The Omidyar Network makes another important point – it’s sometimes necessary to support a large number of social enterprises in the same space in order to provide the critical mass to help the sector take off.

Ashoka Foundation

The Ashoka Foundation is a catalyst for social entrepreneurship and social innovation in a different way. They identify individuals who have the potential to make a major impact and then support them as Ashoka Fellows. The criteria Ashoka uses to select fellows are relevant to our search for criteria for impactful social investing.


Ashoka has identified five pathways for an individual to revolutionize a sector – (1) changing the market dynamics to include new, previously excluded beneficiaries; (2) changing public policy or industrial norms; (3) bringing about full inclusion of disadvantaged groups; (4) creating a congruence between business and society; and (5) bringing about a culture of change-making.

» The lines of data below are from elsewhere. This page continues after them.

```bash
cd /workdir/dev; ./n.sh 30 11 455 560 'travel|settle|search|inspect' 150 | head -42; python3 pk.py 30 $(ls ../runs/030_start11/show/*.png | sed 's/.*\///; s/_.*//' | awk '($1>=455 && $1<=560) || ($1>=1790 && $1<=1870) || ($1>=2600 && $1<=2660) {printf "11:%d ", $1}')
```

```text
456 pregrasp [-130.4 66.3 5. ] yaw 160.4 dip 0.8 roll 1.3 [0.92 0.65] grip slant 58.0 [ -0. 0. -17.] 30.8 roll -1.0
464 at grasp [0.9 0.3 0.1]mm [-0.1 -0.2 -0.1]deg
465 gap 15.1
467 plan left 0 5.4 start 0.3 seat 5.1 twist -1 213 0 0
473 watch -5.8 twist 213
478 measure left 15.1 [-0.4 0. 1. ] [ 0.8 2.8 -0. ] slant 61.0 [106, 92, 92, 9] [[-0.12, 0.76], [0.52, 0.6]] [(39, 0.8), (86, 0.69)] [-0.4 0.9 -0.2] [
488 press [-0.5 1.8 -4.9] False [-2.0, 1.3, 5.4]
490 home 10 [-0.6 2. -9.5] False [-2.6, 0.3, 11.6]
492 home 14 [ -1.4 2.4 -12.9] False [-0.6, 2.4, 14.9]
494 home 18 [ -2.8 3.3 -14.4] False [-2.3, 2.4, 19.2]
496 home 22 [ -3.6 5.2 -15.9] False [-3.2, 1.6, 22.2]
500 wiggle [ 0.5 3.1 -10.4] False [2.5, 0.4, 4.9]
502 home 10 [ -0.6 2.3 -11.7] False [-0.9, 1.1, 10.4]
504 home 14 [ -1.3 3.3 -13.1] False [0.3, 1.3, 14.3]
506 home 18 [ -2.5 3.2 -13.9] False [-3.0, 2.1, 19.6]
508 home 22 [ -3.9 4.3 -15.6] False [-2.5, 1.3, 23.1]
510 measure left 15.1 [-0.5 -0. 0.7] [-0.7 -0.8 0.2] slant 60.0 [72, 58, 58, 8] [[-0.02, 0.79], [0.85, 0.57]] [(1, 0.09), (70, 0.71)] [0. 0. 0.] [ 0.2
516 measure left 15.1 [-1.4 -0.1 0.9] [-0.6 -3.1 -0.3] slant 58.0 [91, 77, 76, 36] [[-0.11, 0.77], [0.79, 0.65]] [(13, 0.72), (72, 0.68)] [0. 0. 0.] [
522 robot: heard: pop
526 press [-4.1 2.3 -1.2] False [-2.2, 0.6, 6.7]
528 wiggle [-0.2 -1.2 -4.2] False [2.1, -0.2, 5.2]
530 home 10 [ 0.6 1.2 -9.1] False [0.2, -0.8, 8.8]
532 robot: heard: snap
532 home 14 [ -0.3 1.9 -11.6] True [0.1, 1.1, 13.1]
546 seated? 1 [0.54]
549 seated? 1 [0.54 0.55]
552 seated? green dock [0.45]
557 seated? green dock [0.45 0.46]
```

These change-makers (particularly categories 2 and 5) would benefit from philanthropic investing because they often provide social benefits that clearly have the characteristics of public goods. Here, I am thinking of organizations like the Association of Democratic Reforms that have contributed to improving the quality of our democracy by putting the spotlight on the criminal records and assets of election candidates. Or, of PRS Legislative Services that seeks to improve the quality of parliamentary discourse and decision-making by briefing legislators on the consequences of impending legislations.



Conclusion

Social (philanthropic) investors have a major role to play in making social entrepreneurs successful. To make a large impact, the broad consensus seems to be that they should look at sectors and not individual organizations. They should identify and understand the nature of the problem being solved. The nature of the financing required and the organizations to be supported is linked to the gap/problem being solved. The effort of social investors should be to accelerate the process of solving the problem – a study by McKinsey suggested that accelerating the development of new low-cost medical devices by even a few years could mean additional health benefits to a couple of billion people in India. In doing so, they need to take an ecosystem approach, realizing that innovators, scalers and infrastructure will all be needed to make major impact.

[References: Matt Bannick & Paula Goldman, “Priming the Pump: The Case for a Sector based Approach to Impact Investing,” Omidyar Network, downloaded from omidyar.com on May 22, 2014; “How do you know when you have revolutionized a field? Ashoka’s approach to assessing impact,” downloaded from ashoka.org on May 22, 2014]


(The view expressed here are the personal views of the author.)